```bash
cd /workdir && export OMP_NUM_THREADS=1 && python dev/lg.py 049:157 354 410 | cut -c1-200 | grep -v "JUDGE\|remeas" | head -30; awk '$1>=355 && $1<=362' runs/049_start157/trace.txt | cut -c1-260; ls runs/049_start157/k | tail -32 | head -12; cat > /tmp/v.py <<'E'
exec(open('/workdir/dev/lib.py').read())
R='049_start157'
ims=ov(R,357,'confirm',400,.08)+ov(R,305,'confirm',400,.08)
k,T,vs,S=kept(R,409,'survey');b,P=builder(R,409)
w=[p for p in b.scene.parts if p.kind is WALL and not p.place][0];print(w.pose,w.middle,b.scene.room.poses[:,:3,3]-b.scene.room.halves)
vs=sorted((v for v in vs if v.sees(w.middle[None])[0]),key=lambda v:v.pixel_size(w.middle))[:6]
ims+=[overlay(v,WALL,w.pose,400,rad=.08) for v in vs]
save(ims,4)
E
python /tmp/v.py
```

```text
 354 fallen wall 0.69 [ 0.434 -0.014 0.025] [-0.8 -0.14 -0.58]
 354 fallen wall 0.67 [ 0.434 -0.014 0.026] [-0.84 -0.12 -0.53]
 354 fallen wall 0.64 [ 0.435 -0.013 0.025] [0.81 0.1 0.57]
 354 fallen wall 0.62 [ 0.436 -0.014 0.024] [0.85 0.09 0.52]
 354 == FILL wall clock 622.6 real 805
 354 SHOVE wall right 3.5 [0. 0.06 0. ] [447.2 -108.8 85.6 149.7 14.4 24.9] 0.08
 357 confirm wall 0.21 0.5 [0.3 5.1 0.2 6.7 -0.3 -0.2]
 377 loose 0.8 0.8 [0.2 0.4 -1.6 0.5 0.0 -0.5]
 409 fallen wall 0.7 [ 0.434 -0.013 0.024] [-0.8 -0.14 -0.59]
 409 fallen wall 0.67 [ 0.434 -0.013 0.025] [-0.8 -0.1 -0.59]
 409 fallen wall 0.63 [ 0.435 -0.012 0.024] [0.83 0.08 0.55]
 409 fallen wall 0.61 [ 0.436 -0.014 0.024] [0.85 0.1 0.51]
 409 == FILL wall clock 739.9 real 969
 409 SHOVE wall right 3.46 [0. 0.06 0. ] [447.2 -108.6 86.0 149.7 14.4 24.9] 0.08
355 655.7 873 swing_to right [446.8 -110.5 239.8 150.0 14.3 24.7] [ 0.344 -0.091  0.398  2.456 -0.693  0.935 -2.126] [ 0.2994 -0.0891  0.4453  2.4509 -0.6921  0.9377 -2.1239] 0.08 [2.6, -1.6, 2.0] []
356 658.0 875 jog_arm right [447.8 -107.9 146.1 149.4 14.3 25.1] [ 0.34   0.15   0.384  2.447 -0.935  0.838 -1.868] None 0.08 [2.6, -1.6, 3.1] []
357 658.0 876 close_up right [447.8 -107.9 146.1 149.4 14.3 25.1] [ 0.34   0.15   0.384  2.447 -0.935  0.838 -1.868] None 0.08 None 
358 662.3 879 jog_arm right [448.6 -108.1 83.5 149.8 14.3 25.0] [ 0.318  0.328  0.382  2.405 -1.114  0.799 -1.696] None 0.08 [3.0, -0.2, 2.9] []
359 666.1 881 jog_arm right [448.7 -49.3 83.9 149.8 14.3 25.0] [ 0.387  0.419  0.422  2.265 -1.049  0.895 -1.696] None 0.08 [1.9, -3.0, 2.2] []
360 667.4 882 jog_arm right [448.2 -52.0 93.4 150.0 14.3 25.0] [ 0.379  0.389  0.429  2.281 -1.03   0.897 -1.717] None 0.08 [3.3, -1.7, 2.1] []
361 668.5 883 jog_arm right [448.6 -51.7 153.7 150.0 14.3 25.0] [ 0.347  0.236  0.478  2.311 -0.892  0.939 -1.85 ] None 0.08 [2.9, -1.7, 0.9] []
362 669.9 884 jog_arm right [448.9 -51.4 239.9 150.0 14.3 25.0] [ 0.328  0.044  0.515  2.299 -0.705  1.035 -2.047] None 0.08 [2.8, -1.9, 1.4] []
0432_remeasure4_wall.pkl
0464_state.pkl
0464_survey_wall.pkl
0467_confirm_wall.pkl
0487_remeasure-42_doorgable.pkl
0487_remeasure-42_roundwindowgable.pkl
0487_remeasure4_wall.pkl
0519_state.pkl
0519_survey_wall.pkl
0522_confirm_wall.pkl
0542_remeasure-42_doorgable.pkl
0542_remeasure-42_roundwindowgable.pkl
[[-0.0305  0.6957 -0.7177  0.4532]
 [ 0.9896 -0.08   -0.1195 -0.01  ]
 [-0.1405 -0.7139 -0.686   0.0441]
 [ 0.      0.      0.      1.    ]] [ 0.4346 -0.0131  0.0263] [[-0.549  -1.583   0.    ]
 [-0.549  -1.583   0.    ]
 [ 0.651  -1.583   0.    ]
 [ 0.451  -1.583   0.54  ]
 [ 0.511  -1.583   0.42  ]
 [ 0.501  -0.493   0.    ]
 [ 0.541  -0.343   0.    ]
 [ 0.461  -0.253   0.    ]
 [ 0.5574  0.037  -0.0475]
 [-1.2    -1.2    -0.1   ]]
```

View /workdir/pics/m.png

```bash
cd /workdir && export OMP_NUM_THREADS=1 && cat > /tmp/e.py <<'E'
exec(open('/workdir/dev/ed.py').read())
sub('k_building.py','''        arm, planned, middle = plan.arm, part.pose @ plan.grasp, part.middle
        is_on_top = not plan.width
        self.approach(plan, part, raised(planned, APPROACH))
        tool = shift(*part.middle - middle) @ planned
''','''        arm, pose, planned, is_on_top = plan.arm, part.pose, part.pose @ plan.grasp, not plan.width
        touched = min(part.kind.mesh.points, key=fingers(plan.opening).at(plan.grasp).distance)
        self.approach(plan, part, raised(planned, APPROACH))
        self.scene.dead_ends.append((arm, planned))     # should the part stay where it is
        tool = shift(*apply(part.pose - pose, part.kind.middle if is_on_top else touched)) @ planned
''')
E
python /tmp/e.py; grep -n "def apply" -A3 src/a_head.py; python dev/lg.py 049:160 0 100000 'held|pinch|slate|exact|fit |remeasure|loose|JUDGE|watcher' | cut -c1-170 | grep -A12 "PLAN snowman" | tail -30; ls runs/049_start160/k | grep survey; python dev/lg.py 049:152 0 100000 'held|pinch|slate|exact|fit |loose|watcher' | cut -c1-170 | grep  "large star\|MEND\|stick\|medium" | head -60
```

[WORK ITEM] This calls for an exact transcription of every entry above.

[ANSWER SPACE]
```bash
cd /workdir && export OMP_NUM_THREADS=1 && python dev/lg.py 049:157 354 410 | cut -c1-200 | grep -v "JUDGE\|remeas" | head -30; awk '$1>=355 && $1<=362' runs/049_start157/trace.txt | cut -c1-260; ls runs/049_start157/k | tail -32 | head -12; cat > /tmp/v.py <<'E'
exec(open('/workdir/dev/lib.py').read())
R='049_start157'
ims=ov(R,357,'confirm',400,.08)+ov(R,305,'confirm',400,.08)
k,T,vs,S=kept(R,409,'survey');b,P=builder(R,409)
w=[p for p in b.scene.parts if p.kind is WALL and not p.place][0];print(w.pose,w.middle,b.scene.room.poses[:,:3,3]-b.scene.room.halves)
vs=sorted((v for v in vs if v.sees(w.middle[None])[0]),key=lambda v:v.pixel_size(w.middle))[:6]
ims+=[overlay(v,WALL,w.pose,400,rad=.08) for v in vs]
save(ims,4)
E
python /tmp/v.py
```

```text
 354 fallen wall 0.69 [ 0.434 -0.014 0.025] [-0.8 -0.14 -0.58]
 354 fallen wall 0.67 [ 0.434 -0.014 0.026] [-0.84 -0.12 -0.53]
 354 fallen wall 0.64 [ 0.435 -0.013 0.025] [0.81 0.1 0.57]
 354 fallen wall 0.62 [ 0.436 -0.014 0.024] [0.85 0.09 0.52]
 354 == FILL wall clock 622.6 real 805
 354 SHOVE wall right 3.5 [0. 0.06 0. ] [447.2 -108.8 85.6 149.7 14.4 24.9] 0.08
 357 confirm wall 0.21 0.5 [0.3 5.1 0.2 6.7 -0.3 -0.2]
 377 loose 0.8 0.8 [0.2 0.4 -1.6 0.5 0.0 -0.5]
 409 fallen wall 0.7 [ 0.434 -0.013 0.024] [-0.8 -0.14 -0.59]
 409 fallen wall 0.67 [ 0.434 -0.013 0.025] [-0.8 -0.1 -0.59]
 409 fallen wall 0.63 [ 0.435 -0.012 0.024] [0.83 0.08 0.55]
 409 fallen wall 0.61 [ 0.436 -0.014 0.024] [0.85 0.1 0.51]
 409 == FILL wall clock 739.9 real 969
 409 SHOVE wall right 3.46 [0. 0.06 0. ] [447.2 -108.6 86.0 149.7 14.4 24.9] 0.08
355 655.7 873 swing_to right [446.8 -110.5 239.8 150.0 14.3 24.7] [ 0.344 -0.091  0.398  2.456 -0.693  0.935 -2.126] [ 0.2994 -0.0891  0.4453  2.4509 -0.6921  0.9377 -2.1239] 0.08 [2.6, -1.6, 2.0] []
356 658.0 875 jog_arm right [447.8 -107.9 146.1 149.4 14.3 25.1] [ 0.34   0.15   0.384  2.447 -0.935  0.838 -1.868] None 0.08 [2.6, -1.6, 3.1] []
357 658.0 876 close_up right [447.8 -107.9 146.1 149.4 14.3 25.1] [ 0.34   0.15   0.384  2.447 -0.935  0.838 -1.868] None 0.08 None 
358 662.3 879 jog_arm right [448.6 -108.1 83.5 149.8 14.3 25.0] [ 0.318  0.328  0.382  2.405 -1.114  0.799 -1.696] None 0.08 [3.0, -0.2, 2.9] []
359 666.1 881 jog_arm right [448.7 -49.3 83.9 149.8 14.3 25.0] [ 0.387  0.419  0.422  2.265 -1.049  0.895 -1.696] None 0.08 [1.9, -3.0, 2.2] []
360 667.4 882 jog_arm right [448.2 -52.0 93.4 150.0 14.3 25.0] [ 0.379  0.389  0.429  2.281 -1.03   0.897 -1.717] None 0.08 [3.3, -1.7, 2.1] []
361 668.5 883 jog_arm right [448.6 -51.7 153.7 150.0 14.3 25.0] [ 0.347  0.236  0.478  2.311 -0.892  0.939 -1.85 ] None 0.08 [2.9, -1.7, 0.9] []
362 669.9 884 jog_arm right [448.9 -51.4 239.9 150.0 14.3 25.0] [ 0.328  0.044  0.515  2.299 -0.705  1.035 -2.047] None 0.08 [2.8, -1.9, 1.4] []
0432_remeasure4_wall.pkl
0464_state.pkl
0464_survey_wall.pkl
0467_confirm_wall.pkl
0487_remeasure-42_doorgable.pkl
0487_remeasure-42_roundwindowgable.pkl
0487_remeasure4_wall.pkl
0519_state.pkl
0519_survey_wall.pkl
0522_confirm_wall.pkl
0542_remeasure-42_doorgable.pkl
0542_remeasure-42_roundwindowgable.pkl
[[-0.0305  0.6957 -0.7177  0.4532]
 [ 0.9896 -0.08   -0.1195 -0.01  ]
 [-0.1405 -0.7139 -0.686   0.0441]
 [ 0.      0.      0.      1.    ]] [ 0.4346 -0.0131  0.0263] [[-0.549  -1.583   0.    ]
 [-0.549  -1.583   0.    ]
 [ 0.651  -1.583   0.    ]
 [ 0.451  -1.583   0.54  ]
 [ 0.511  -1.583   0.42  ]
 [ 0.501  -0.493   0.    ]
 [ 0.541  -0.343   0.    ]
 [ 0.461  -0.253   0.    ]
 [ 0.5574  0.037  -0.0475]
 [-1.2    -1.2    -0.1   ]]
```

View /workdir/pics/m.png

```bash
cd /workdir && export OMP_NUM_THREADS=1 && cat > /tmp/e.py <<'E'
exec(open('/workdir/dev/ed.py').read())
sub('k_building.py','''        arm, planned, middle = plan.arm, part.pose @ plan.grasp, part.middle
        is_on_top = not plan.width
        self.approach(plan, part, raised(planned, APPROACH))
        tool = shift(*part.middle - middle) @ planned
''','''        arm, pose, planned, is_on_top = plan.arm, part.pose, part.pose @ plan.grasp, not plan.width
        touched = min(part.kind.mesh.points, key=fingers(plan.opening).at(plan.grasp).distance)
        self.approach(plan, part, raised(planned, APPROACH))
        self.scene.dead_ends.append((arm, planned))     # should the part stay where it is
        tool = shift(*apply(part.pose - pose, part.kind.middle if is_on_top else touched)) @ planned
''')
E
python /tmp/e.py; grep -n "def apply" -A3 src/a_head.py; python dev/lg.py 049:160 0 100000 'held|pinch|slate|exact|fit |remeasure|loose|JUDGE|watcher' | cut -c1-170 | grep -A12 "PLAN snowman" | tail -30; ls runs/049_start160/k | grep survey; python dev/lg.py 049:152 0 100000 'held|pinch|slate|exact|fit |loose|watcher' | cut -c1-170 | grep  "large star\|MEND\|stick\|medium" | head -60
```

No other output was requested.